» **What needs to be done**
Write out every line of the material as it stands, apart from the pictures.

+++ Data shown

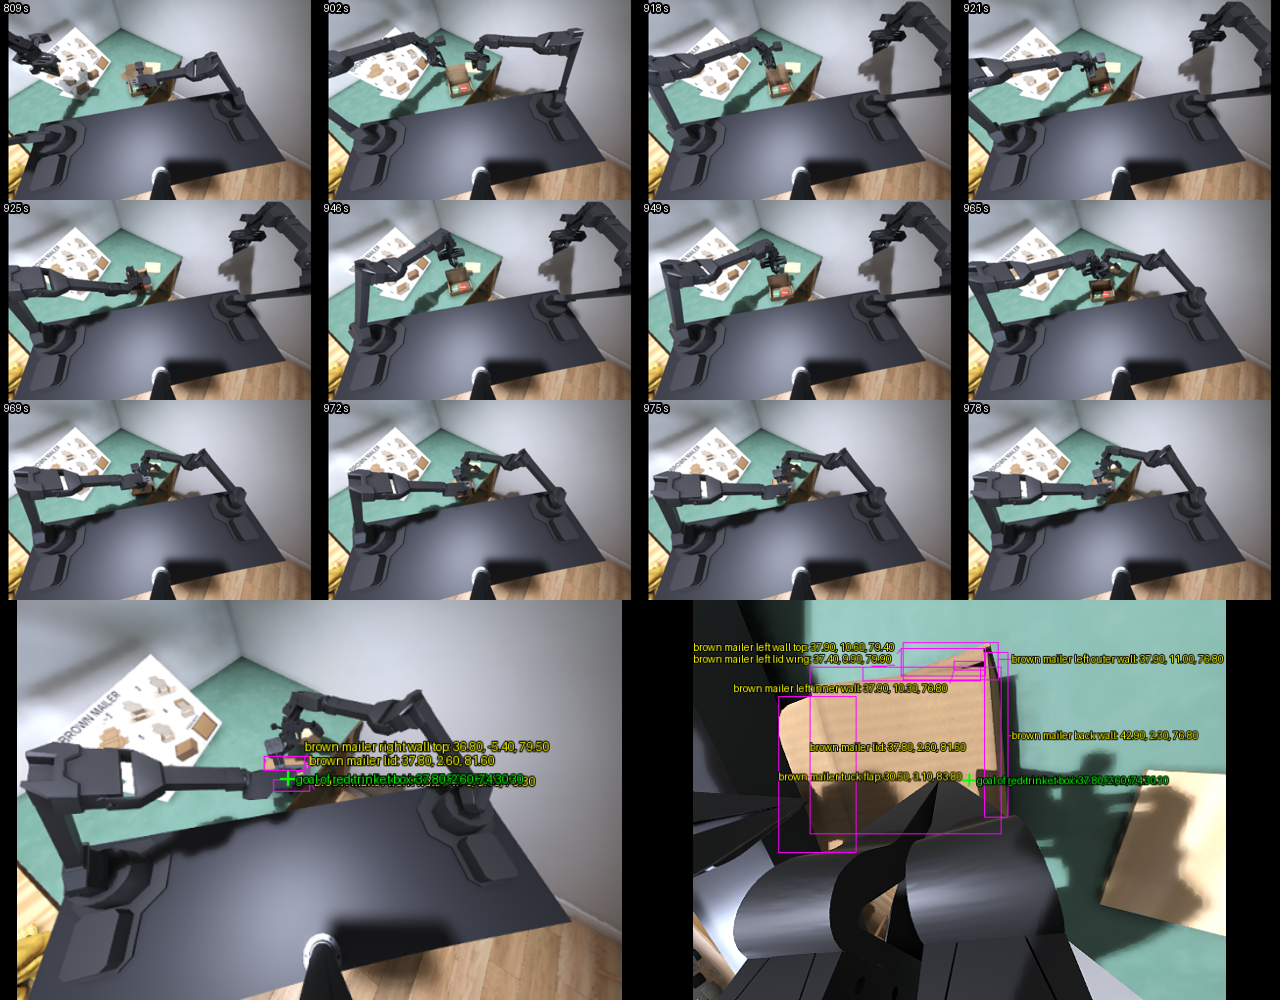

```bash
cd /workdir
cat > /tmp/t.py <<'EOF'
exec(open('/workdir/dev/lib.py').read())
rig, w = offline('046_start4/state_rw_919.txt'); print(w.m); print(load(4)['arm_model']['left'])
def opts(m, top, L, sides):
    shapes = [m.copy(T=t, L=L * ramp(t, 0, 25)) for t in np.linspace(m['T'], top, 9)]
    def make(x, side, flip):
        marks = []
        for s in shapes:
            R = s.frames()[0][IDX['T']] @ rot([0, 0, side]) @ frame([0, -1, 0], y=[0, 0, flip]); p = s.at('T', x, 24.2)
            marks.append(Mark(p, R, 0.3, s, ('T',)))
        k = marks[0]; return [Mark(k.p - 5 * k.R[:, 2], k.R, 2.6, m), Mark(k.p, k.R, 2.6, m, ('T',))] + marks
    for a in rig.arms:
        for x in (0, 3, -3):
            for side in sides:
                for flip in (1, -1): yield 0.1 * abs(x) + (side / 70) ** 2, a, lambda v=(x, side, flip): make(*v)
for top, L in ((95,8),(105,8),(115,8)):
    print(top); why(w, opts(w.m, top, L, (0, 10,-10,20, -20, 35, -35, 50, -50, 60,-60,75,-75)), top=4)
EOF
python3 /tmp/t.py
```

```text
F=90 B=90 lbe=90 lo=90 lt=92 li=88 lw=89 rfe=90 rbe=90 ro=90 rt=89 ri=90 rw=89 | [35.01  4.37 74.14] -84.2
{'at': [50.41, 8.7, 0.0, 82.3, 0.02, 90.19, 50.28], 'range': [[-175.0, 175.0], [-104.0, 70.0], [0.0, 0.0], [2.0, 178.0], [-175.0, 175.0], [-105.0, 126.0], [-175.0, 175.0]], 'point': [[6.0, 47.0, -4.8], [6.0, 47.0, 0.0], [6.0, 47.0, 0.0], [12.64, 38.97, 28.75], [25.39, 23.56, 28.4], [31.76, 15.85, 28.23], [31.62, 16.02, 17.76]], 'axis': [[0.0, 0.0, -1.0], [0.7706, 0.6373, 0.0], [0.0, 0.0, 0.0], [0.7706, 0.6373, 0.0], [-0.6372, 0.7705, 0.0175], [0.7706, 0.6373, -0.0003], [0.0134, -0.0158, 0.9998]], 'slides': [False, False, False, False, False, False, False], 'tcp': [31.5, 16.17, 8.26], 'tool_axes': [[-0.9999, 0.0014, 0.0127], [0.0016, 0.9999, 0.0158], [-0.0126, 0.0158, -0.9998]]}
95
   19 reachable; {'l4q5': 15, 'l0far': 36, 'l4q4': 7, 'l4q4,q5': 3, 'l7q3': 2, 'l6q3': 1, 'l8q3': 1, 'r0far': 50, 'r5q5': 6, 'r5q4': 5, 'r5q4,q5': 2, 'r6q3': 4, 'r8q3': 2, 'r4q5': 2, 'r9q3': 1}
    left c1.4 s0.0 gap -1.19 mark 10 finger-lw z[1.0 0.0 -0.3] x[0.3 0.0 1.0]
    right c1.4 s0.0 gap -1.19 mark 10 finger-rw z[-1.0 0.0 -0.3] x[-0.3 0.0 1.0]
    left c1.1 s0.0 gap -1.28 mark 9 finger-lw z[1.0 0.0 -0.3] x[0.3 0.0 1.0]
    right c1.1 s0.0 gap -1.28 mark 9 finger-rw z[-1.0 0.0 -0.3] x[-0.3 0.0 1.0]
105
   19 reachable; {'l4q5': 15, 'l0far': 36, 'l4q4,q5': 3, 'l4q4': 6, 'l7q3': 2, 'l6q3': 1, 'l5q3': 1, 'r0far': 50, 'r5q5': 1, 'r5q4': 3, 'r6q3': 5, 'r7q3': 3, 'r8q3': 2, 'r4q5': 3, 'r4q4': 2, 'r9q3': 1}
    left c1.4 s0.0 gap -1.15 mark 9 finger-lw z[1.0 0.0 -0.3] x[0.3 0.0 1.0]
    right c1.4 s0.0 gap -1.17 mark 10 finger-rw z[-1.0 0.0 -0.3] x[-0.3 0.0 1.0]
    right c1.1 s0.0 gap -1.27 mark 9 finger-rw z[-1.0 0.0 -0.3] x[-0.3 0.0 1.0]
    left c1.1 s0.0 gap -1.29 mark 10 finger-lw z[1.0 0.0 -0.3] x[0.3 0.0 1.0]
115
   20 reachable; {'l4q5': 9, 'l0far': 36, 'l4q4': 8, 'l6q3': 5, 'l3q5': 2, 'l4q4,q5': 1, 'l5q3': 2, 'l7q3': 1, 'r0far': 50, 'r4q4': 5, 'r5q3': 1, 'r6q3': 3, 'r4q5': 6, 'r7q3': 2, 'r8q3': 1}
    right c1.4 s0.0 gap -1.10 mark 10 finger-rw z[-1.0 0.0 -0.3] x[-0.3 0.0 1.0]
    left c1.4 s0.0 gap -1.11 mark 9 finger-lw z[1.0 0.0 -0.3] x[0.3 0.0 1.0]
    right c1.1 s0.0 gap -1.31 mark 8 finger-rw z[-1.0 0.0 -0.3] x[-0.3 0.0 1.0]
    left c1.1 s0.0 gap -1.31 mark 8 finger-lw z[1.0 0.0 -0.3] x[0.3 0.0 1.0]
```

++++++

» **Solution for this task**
```bash
cd /workdir
cat > /tmp/t.py <<'EOF'
exec(open('/workdir/dev/lib.py').read())
rig, w = offline('046_start4/state_rw_919.txt'); print(w.m); print(load(4)['arm_model']['left'])
def opts(m, top, L, sides):
    shapes = [m.copy(T=t, L=L * ramp(t, 0, 25)) for t in np.linspace(m['T'], top, 9)]
    def make(x, side, flip):
        marks = []
        for s in shapes:
            R = s.frames()[0][IDX['T']] @ rot([0, 0, side]) @ frame([0, -1, 0], y=[0, 0, flip]); p = s.at('T', x, 24.2)
            marks.append(Mark(p, R, 0.3, s, ('T',)))
        k = marks[0]; return [Mark(k.p - 5 * k.R[:, 2], k.R, 2.6, m), Mark(k.p, k.R, 2.6, m, ('T',))] + marks
    for a in rig.arms:
        for x in (0, 3, -3):
            for side in sides:
                for flip in (1, -1): yield 0.1 * abs(x) + (side / 70) ** 2, a, lambda v=(x, side, flip): make(*v)
for top, L in ((95,8),(105,8),(115,8)):
    print(top); why(w, opts(w.m, top, L, (0, 10,-10,20, -20, 35, -35, 50, -50, 60,-60,75,-75)), top=4)
EOF
python3 /tmp/t.py
```

```text
F=90 B=90 lbe=90 lo=90 lt=92 li=88 lw=89 rfe=90 rbe=90 ro=90 rt=89 ri=90 rw=89 | [35.01  4.37 74.14] -84.2
{'at': [50.41, 8.7, 0.0, 82.3, 0.02, 90.19, 50.28], 'range': [[-175.0, 175.0], [-104.0, 70.0], [0.0, 0.0], [2.0, 178.0], [-175.0, 175.0], [-105.0, 126.0], [-175.0, 175.0]], 'point': [[6.0, 47.0, -4.8], [6.0, 47.0, 0.0], [6.0, 47.0, 0.0], [12.64, 38.97, 28.75], [25.39, 23.56, 28.4], [31.76, 15.85, 28.23], [31.62, 16.02, 17.76]], 'axis': [[0.0, 0.0, -1.0], [0.7706, 0.6373, 0.0], [0.0, 0.0, 0.0], [0.7706, 0.6373, 0.0], [-0.6372, 0.7705, 0.0175], [0.7706, 0.6373, -0.0003], [0.0134, -0.0158, 0.9998]], 'slides': [False, False, False, False, False, False, False], 'tcp': [31.5, 16.17, 8.26], 'tool_axes': [[-0.9999, 0.0014, 0.0127], [0.0016, 0.9999, 0.0158], [-0.0126, 0.0158, -0.9998]]}
95
   19 reachable; {'l4q5': 15, 'l0far': 36, 'l4q4': 7, 'l4q4,q5': 3, 'l7q3': 2, 'l6q3': 1, 'l8q3': 1, 'r0far': 50, 'r5q5': 6, 'r5q4': 5, 'r5q4,q5': 2, 'r6q3': 4, 'r8q3': 2, 'r4q5': 2, 'r9q3': 1}
    left c1.4 s0.0 gap -1.19 mark 10 finger-lw z[1.0 0.0 -0.3] x[0.3 0.0 1.0]
    right c1.4 s0.0 gap -1.19 mark 10 finger-rw z[-1.0 0.0 -0.3] x[-0.3 0.0 1.0]
    left c1.1 s0.0 gap -1.28 mark 9 finger-lw z[1.0 0.0 -0.3] x[0.3 0.0 1.0]
    right c1.1 s0.0 gap -1.28 mark 9 finger-rw z[-1.0 0.0 -0.3] x[-0.3 0.0 1.0]
105
   19 reachable; {'l4q5': 15, 'l0far': 36, 'l4q4,q5': 3, 'l4q4': 6, 'l7q3': 2, 'l6q3': 1, 'l5q3': 1, 'r0far': 50, 'r5q5': 1, 'r5q4': 3, 'r6q3': 5, 'r7q3': 3, 'r8q3': 2, 'r4q5': 3, 'r4q4': 2, 'r9q3': 1}
    left c1.4 s0.0 gap -1.15 mark 9 finger-lw z[1.0 0.0 -0.3] x[0.3 0.0 1.0]
    right c1.4 s0.0 gap -1.17 mark 10 finger-rw z[-1.0 0.0 -0.3] x[-0.3 0.0 1.0]
    right c1.1 s0.0 gap -1.27 mark 9 finger-rw z[-1.0 0.0 -0.3] x[-0.3 0.0 1.0]
    left c1.1 s0.0 gap -1.29 mark 10 finger-lw z[1.0 0.0 -0.3] x[0.3 0.0 1.0]
115
   20 reachable; {'l4q5': 9, 'l0far': 36, 'l4q4': 8, 'l6q3': 5, 'l3q5': 2, 'l4q4,q5': 1, 'l5q3': 2, 'l7q3': 1, 'r0far': 50, 'r4q4': 5, 'r5q3': 1, 'r6q3': 3, 'r4q5': 6, 'r7q3': 2, 'r8q3': 1}
    right c1.4 s0.0 gap -1.10 mark 10 finger-rw z[-1.0 0.0 -0.3] x[-0.3 0.0 1.0]
    left c1.4 s0.0 gap -1.11 mark 9 finger-lw z[1.0 0.0 -0.3] x[0.3 0.0 1.0]
    right c1.1 s0.0 gap -1.31 mark 8 finger-rw z[-1.0 0.0 -0.3] x[-0.3 0.0 1.0]
    left c1.1 s0.0 gap -1.31 mark 8 finger-lw z[1.0 0.0 -0.3] x[0.3 0.0 1.0]
```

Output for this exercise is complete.